Now, when the wagon train reaches Indian Territory and crosses the Red River, the story takes on another point of interest, as they run into all kinds of Texans with famous last names. And its really interesting, seeing early Dallas in development, when the always dangerous Trinity river is much more than just something a busy freeway crosses. GONE TO DALLAS has characters you'd expect-- a grumpy store owner, who doesn't want Sara encroaching on his territory, some near-do-wells, a lawyer, a boarding house owner, the developer, and deadly Texas weather. But the heart of the story comes from the unexpected, such as the French settlement with a name familiar to anyone who's had anything to with Dallas, or all the various ways the settlers help each other--even when it is unexpected. Not to mention a circus coming to town.
But what will happen to Sara?
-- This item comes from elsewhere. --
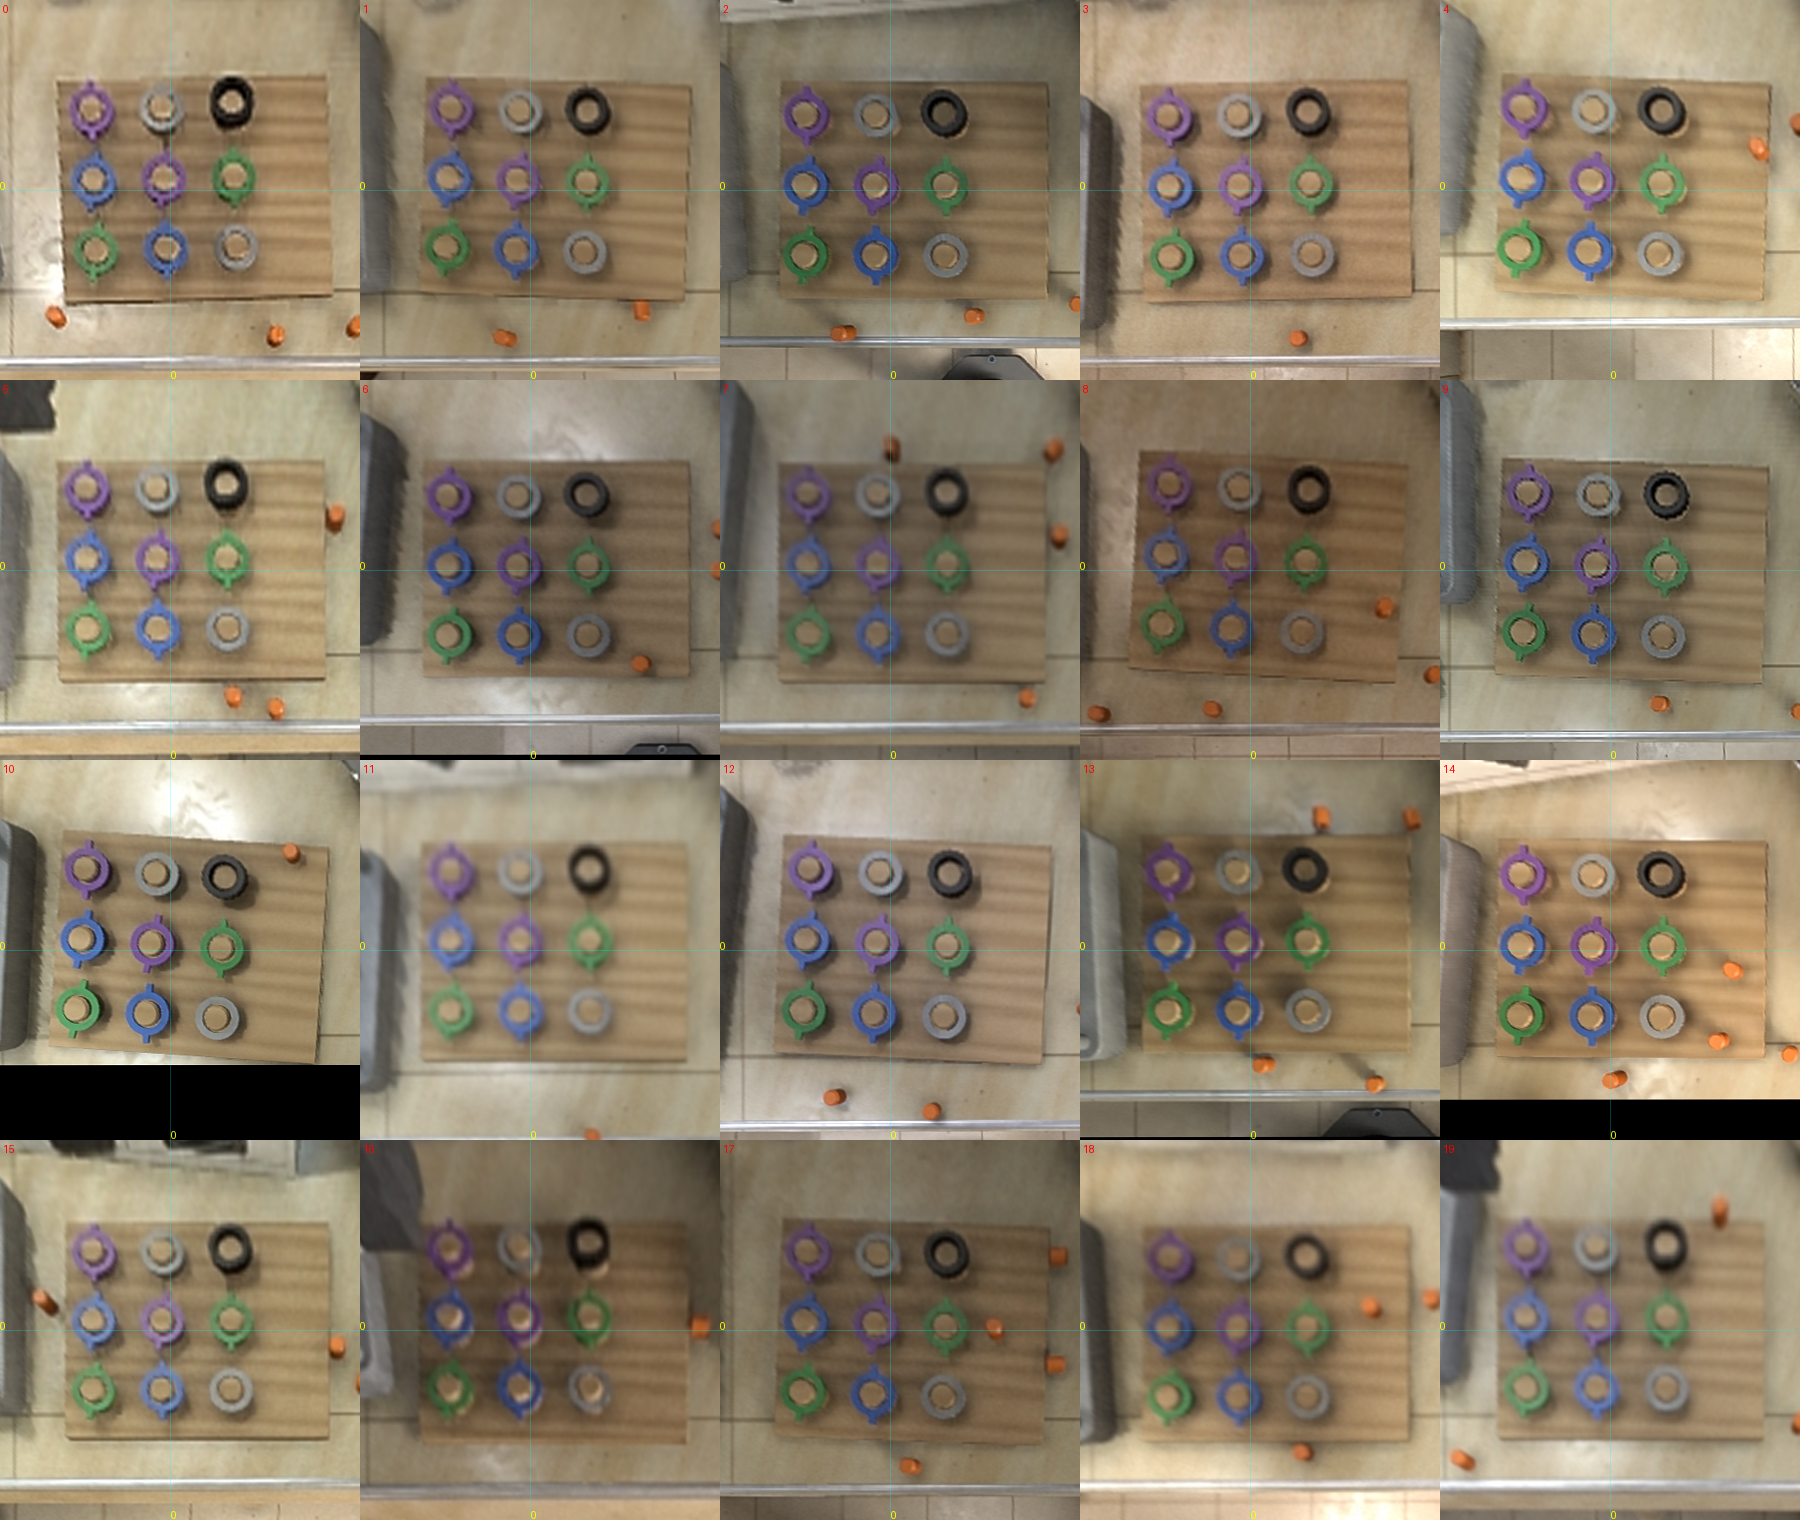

Also, what will happen to all of them, for this book covering the years 1856-1861, and we all know what is coming. I was very interested to see how that all would be handled, and I won't give it away, other than to say that Sam Houston has a great cameo, and is quoted as saying some of the most important words he ever uttered. Not that anybody ever listens to Cassandras, which means Book Two ought to be even more intriguing and full of hazards and hardships.
GONE TO DALLAS is a good book and a page turner. It's historical fiction that keeps the reader interested. I'll remember Sara and her friends for some time to come.
Thank you for a copy of this book, in exchange for an honest review.
From the author: “My husband, Roger, and I have been blessed with many adventures in life—from trekking across India’s Thar desert on a camel (and sleeping in the sand on our camel blankets) to repeating marriage vows in a remote Maasi village in Kenya (my dowery was one cow and one goat). My favorite adventure? As a fifth generation Texan, it is discovering more and more Texas history and writing about it!
We live in Dallas, Texas but sneak away when possible, to a mountain-top cabin overlooking a lake in former Indian Territory (the Oklahoma Ozark Mountains) The cabin is unique—there is a nine foot chainsaw bear in our entry hall. The house was built around it. Never thought I’d own a piece of chainsaw art, much less a nine-foot bear. Life is full of surprises. . . just like a good historical novel.”
Laurie Moore-Moore is a retired entrepreneur who has built and sold multiple businesses and served on the Board of Directors of an international corporation.